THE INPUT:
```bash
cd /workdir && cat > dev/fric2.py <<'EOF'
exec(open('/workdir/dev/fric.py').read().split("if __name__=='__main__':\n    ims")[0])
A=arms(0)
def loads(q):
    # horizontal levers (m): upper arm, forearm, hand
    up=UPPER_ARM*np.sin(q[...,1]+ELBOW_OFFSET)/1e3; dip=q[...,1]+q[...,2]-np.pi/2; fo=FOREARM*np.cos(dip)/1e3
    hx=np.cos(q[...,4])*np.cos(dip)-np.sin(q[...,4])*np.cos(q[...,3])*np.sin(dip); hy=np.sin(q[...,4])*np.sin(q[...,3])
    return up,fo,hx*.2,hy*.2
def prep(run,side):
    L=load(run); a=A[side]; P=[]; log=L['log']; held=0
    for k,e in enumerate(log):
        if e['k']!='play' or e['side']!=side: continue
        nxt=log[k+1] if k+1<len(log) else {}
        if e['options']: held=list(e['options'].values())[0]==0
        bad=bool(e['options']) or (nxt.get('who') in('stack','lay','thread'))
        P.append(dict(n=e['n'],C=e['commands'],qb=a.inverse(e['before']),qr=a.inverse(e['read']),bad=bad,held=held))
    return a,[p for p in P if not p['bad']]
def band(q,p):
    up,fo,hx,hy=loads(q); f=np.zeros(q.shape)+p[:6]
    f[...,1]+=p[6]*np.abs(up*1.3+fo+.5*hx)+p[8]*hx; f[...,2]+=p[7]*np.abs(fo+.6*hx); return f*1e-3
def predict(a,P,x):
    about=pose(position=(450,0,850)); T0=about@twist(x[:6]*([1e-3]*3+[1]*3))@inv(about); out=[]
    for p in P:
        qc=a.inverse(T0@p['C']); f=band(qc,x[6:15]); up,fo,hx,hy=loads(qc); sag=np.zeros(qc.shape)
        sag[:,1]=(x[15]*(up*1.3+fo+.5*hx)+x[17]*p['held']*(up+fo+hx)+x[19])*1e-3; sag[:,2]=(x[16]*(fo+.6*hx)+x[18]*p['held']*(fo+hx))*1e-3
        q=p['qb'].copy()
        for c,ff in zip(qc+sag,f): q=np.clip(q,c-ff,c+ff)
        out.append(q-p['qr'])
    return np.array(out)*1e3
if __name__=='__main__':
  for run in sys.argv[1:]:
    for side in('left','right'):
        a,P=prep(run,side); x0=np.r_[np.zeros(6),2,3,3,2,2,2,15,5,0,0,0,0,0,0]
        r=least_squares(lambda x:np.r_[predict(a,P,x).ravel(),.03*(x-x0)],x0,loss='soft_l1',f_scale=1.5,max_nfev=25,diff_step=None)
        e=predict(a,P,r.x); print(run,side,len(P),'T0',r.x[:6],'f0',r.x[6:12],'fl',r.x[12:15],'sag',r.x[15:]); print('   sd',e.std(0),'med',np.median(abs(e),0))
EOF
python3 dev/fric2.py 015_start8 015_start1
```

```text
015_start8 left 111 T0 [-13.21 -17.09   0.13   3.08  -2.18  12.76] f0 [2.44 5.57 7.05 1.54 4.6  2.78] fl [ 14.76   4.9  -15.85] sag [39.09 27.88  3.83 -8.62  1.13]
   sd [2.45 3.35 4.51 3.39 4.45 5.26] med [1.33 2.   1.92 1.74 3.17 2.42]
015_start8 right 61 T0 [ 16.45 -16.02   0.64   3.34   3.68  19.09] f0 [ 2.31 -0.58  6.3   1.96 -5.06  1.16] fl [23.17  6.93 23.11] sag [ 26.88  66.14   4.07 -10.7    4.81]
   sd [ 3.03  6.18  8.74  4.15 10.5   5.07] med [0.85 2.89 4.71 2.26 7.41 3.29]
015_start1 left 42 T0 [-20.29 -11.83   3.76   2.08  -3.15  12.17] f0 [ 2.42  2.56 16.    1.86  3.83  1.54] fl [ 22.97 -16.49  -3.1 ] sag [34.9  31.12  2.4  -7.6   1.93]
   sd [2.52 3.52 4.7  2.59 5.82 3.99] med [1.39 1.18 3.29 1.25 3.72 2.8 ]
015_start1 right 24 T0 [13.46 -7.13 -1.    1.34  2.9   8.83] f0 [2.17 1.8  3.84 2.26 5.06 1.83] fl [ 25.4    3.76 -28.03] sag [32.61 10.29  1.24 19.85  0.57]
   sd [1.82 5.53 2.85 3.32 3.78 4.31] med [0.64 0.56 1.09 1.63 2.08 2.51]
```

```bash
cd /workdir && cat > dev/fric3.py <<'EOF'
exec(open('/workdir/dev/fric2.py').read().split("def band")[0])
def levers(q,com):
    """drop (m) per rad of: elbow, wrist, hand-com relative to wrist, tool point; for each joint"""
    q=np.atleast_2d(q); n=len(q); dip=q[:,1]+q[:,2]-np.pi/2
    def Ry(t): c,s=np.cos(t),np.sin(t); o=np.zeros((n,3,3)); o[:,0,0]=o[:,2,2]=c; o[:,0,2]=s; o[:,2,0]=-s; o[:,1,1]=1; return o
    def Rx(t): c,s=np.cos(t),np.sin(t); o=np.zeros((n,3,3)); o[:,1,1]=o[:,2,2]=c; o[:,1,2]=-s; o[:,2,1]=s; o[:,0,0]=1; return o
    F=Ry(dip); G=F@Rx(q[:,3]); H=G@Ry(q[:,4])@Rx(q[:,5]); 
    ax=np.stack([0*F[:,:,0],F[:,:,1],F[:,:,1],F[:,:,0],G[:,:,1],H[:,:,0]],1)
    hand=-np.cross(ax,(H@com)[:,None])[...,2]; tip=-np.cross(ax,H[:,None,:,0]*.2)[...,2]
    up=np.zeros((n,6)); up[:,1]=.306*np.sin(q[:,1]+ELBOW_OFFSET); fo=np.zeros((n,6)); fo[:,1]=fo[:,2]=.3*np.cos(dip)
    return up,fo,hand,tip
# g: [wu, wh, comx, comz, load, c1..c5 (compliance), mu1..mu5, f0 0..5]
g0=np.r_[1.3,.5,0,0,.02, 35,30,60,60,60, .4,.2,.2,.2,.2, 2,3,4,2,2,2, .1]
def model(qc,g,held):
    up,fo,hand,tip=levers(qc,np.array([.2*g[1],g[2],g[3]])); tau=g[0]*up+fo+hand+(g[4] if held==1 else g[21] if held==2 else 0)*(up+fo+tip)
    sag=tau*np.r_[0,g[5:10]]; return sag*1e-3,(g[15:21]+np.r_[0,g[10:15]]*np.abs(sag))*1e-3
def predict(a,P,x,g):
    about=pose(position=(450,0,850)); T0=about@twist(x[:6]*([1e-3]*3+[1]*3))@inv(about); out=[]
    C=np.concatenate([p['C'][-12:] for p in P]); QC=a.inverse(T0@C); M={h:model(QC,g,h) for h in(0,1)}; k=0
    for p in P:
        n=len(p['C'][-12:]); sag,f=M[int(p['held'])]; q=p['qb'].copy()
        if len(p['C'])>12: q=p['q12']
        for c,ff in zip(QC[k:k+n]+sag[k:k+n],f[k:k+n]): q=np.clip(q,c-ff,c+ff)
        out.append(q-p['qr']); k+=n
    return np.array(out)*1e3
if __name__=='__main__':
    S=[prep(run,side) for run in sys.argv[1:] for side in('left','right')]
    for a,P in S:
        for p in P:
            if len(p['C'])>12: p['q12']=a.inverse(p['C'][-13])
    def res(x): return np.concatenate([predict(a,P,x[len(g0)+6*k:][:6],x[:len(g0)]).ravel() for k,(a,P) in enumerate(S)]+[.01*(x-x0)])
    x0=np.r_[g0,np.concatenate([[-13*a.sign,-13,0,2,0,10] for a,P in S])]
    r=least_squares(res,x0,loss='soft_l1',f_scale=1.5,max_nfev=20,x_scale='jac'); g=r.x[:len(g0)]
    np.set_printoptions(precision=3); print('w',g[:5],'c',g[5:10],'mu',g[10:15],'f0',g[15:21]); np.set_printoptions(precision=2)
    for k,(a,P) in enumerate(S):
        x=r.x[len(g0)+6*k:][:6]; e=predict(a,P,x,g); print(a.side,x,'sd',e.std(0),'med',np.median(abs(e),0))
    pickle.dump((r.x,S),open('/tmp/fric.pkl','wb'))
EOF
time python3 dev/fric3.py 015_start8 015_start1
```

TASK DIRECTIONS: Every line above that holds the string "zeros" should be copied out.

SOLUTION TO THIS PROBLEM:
    up,fo,hx,hy=loads(q); f=np.zeros(q.shape)+p[:6]
        qc=a.inverse(T0@p['C']); f=band(qc,x[6:15]); up,fo,hx,hy=loads(qc); sag=np.zeros(qc.shape)
        a,P=prep(run,side); x0=np.r_[np.zeros(6),2,3,3,2,2,2,15,5,0,0,0,0,0,0]
    def Ry(t): c,s=np.cos(t),np.sin(t); o=np.zeros((n,3,3)); o[:,0,0]=o[:,2,2]=c; o[:,0,2]=s; o[:,2,0]=-s; o[:,1,1]=1; return o
    def Rx(t): c,s=np.cos(t),np.sin(t); o=np.zeros((n,3,3)); o[:,1,1]=o[:,2,2]=c; o[:,1,2]=-s; o[:,2,1]=s; o[:,0,0]=1; return o
    up=np.zeros((n,6)); up[:,1]=.306*np.sin(q[:,1]+ELBOW_OFFSET); fo=np.zeros((n,6)); fo[:,1]=fo[:,2]=.3*np.cos(dip)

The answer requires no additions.